Hamilton didn’t know why he let the creature alone. Perhaps it was simply because the baby lion had not done him any wrong.
Chapter Forty-two
Bed was the only place Edwina wanted to be. However, Aiden was insistent and he carried her out to the verandah, draping a blanket across her knees. Although she’d been sitting up in bed for the last two days, staring listlessly at the outside world, it was still a shock to be transplanted to the verandah with its hard-backed seat and too vivid sky. A myriad pains cascaded through her, ebbed and flowed in an unwelcome tide. Her br
other began brushing her hair. Edwina told him to stop fussing, to leave her alone. This waking from torpor with the milling expectation from Aiden and Constance that she was almost whole again was wrong. Broken was how Edwina best described her condition, and some parts would never repair.

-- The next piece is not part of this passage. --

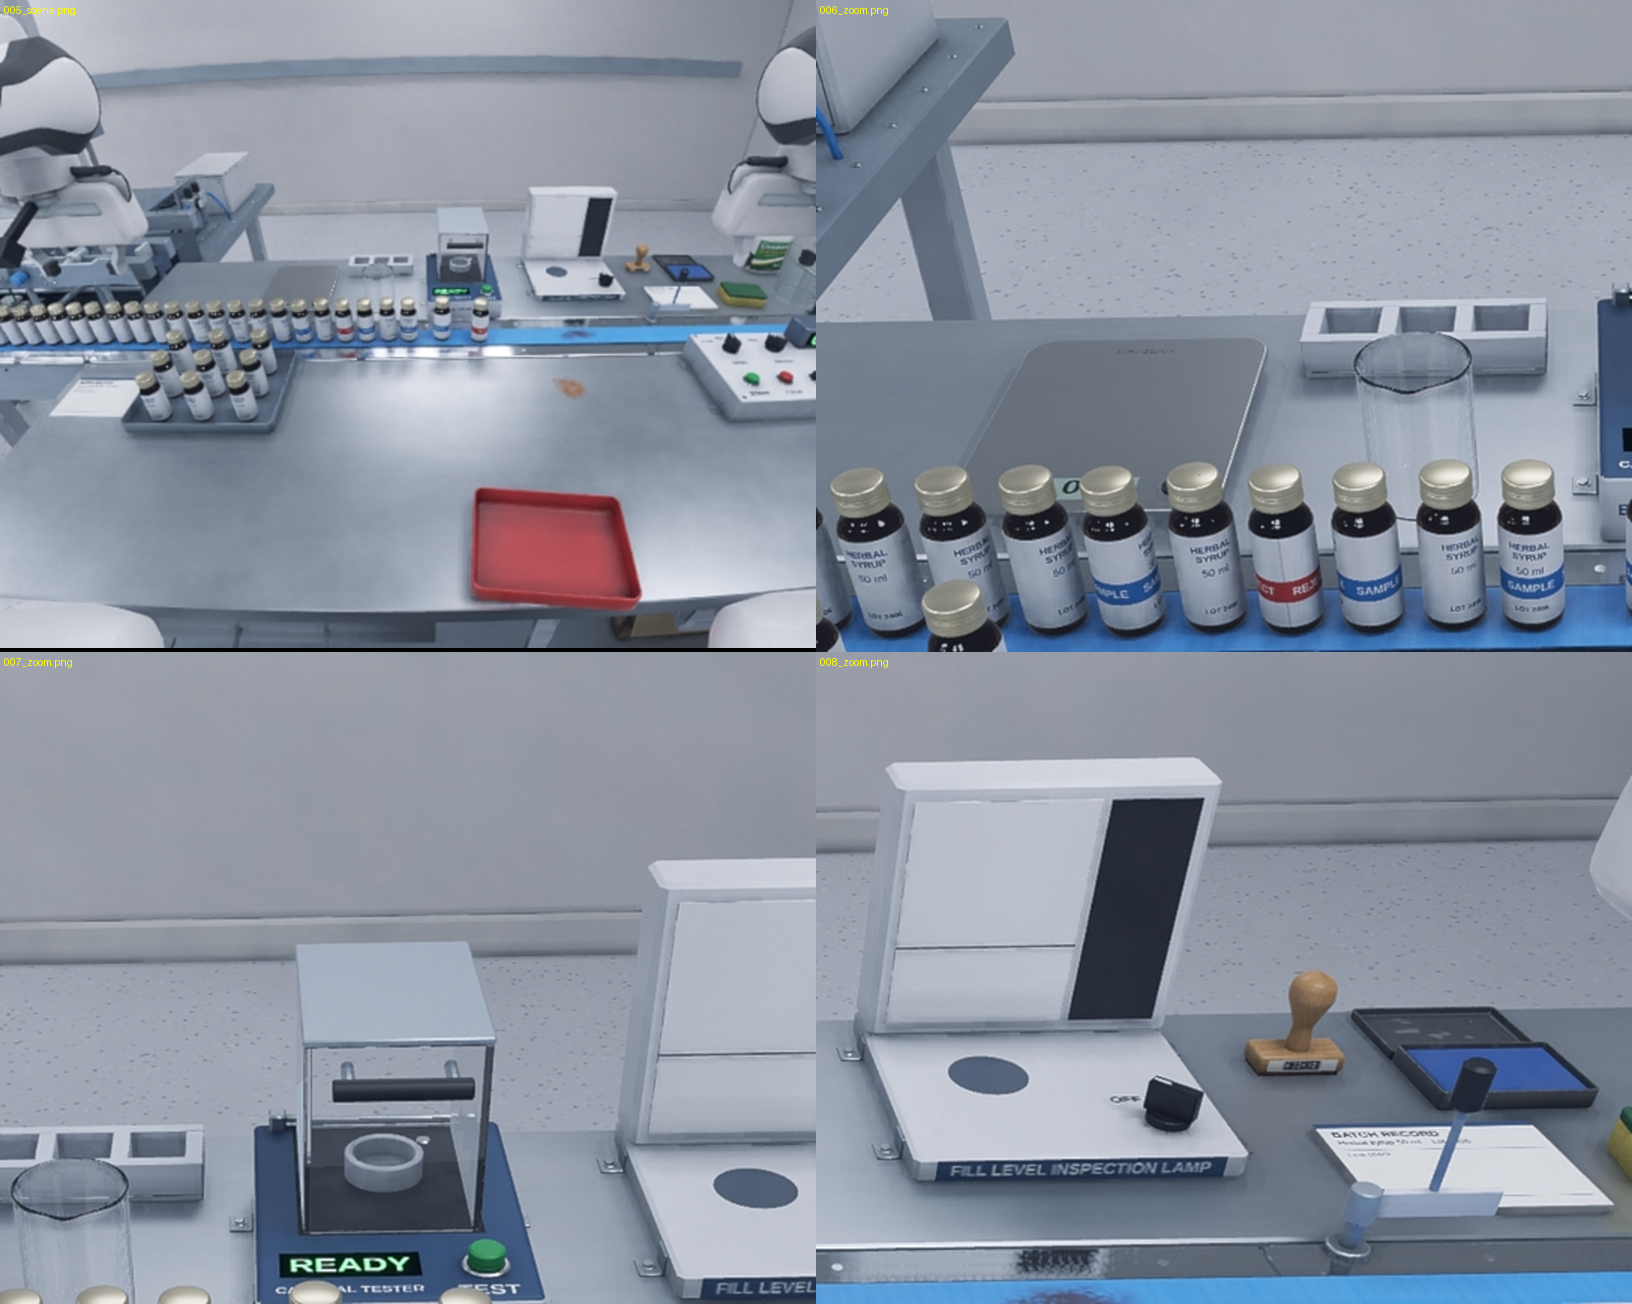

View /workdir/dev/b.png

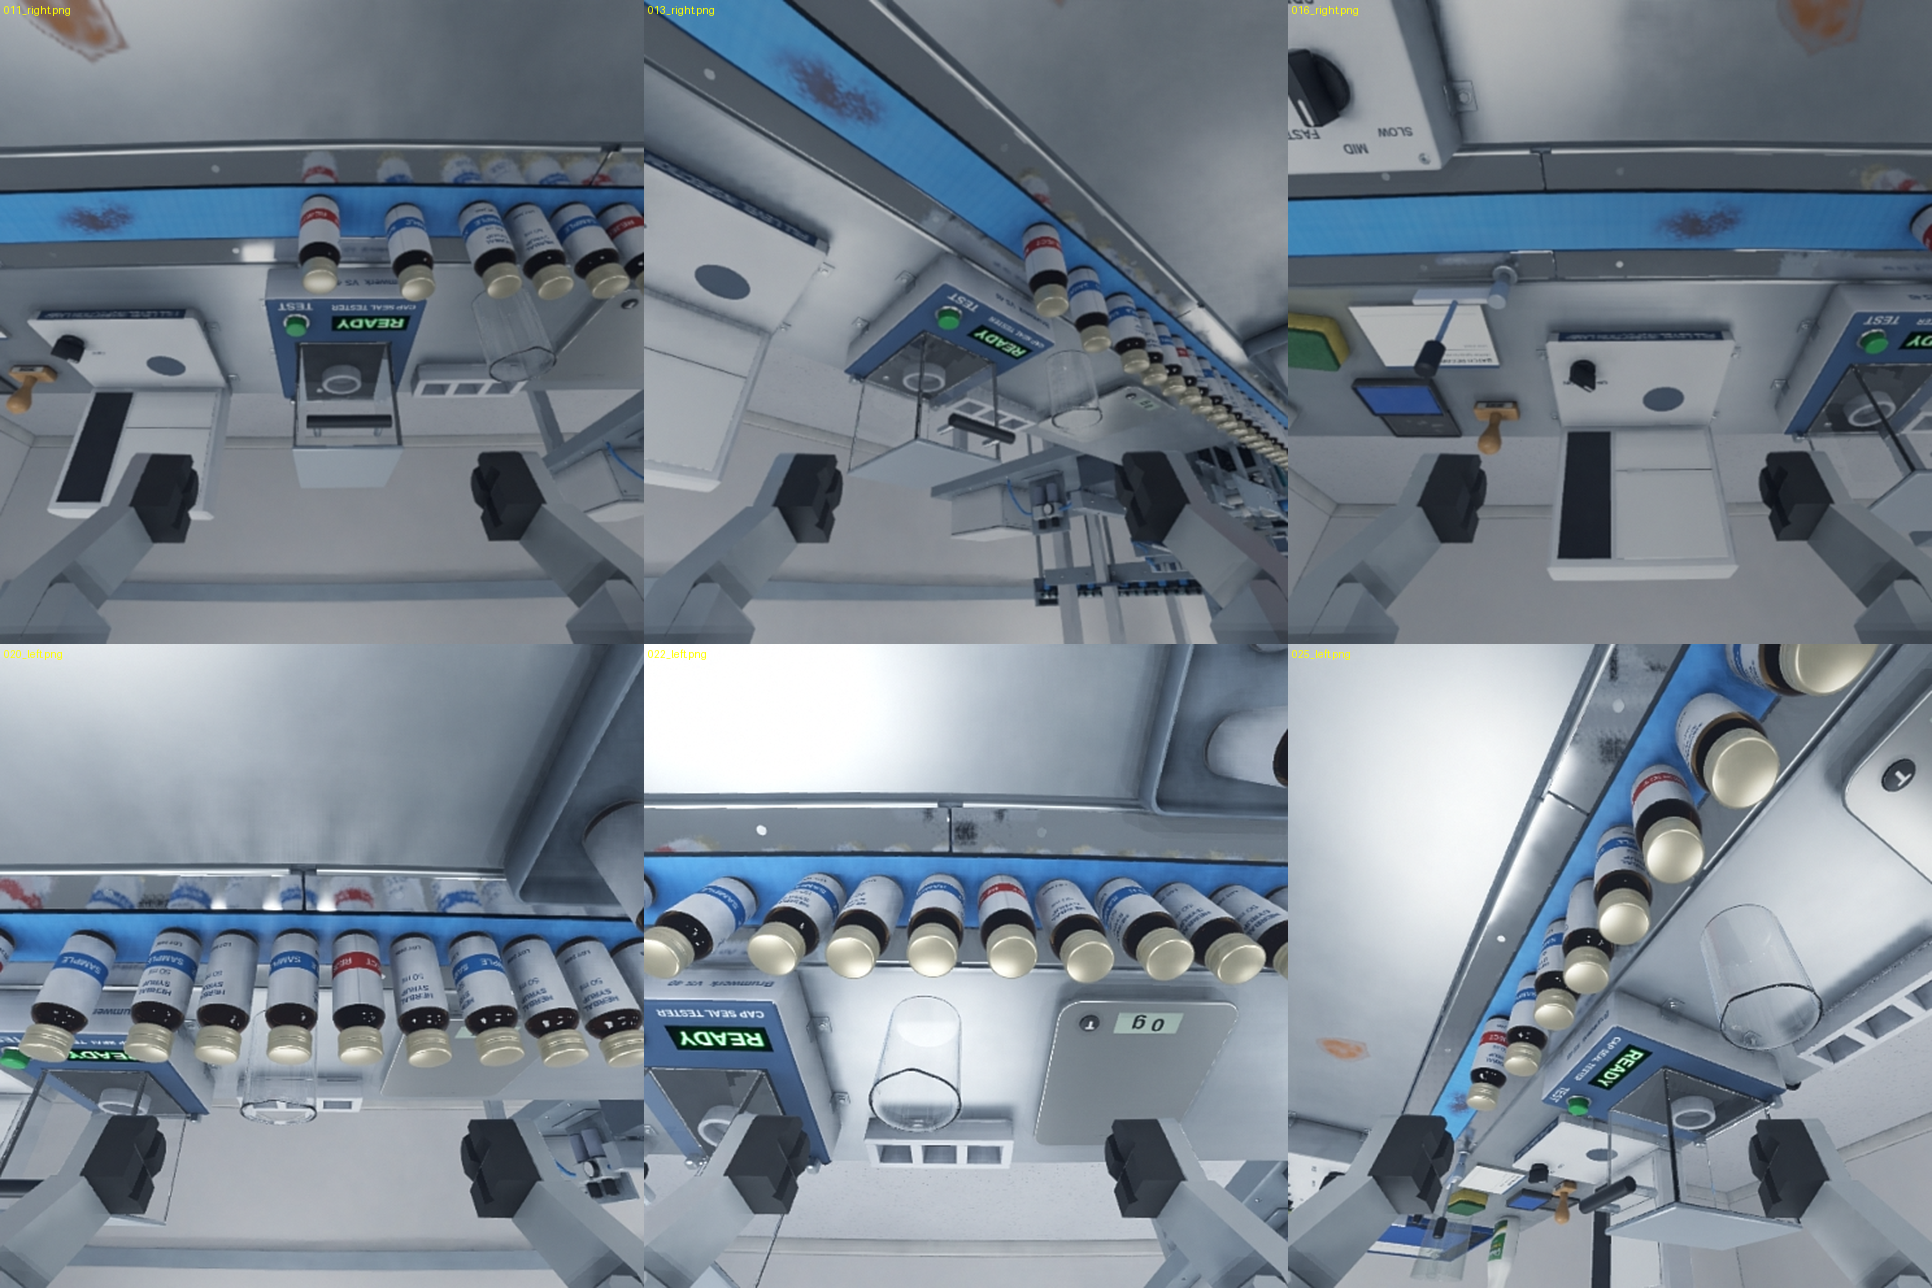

It was enough managing the small tasks of living. The breathing in of tepid air, the ache that sprang from a useless arm and the sickness that harboured in her stomach yet to be teased away. There were thoughts too. A swirl of memories good and bad to mingle with the pain. And the understanding that she nearly died. How was it she’d come to cheat death?
Beside her Jed yawned. ‘Where are all the other dogs?’ she asked.
‘Tied up.’ Aiden placed a shawl across her shoulders. ‘Father says they are to be kept chained unless they’re taken out on the property. It’s because of the lion cub.’
‘It’s still alive?’ said Edwina.
‘Yes, but we’ll capture it.’ He adjusted the shawl.
It was too much – this bedside bustling – and she told her brother as much.
‘What is the matter with you? Yesterday you slapped the bowl from Constance’s hands.’ Aiden threw the hairbrush into the bedroom. It clattered to the floor.
‘I’ll eat when I’m hungry. I’ll not be forced.’
Aiden frowned. ‘You’ll eat when you’re told.’
Edwina was still smarting from the indecency of the sponge bath the girl gave her. It seemed the hours were filled with Aiden and the aboriginal girl, but not her father; there was no sign of him since she’d woken and Edwina had not asked to see him. ‘I’m tired, Aiden.’
‘Father says you have to get stronger. Twice a day for an hour each you’re to sit out here.’
‘And if I don’t want to?’
Aiden shrugged. ‘Then you can walk back to bed by yourself.’
‘It was Father who shot me?’ Confirmation wasn’t required. The sickbed imagining became reality with consciousness. And people wondered why she was ill at ease.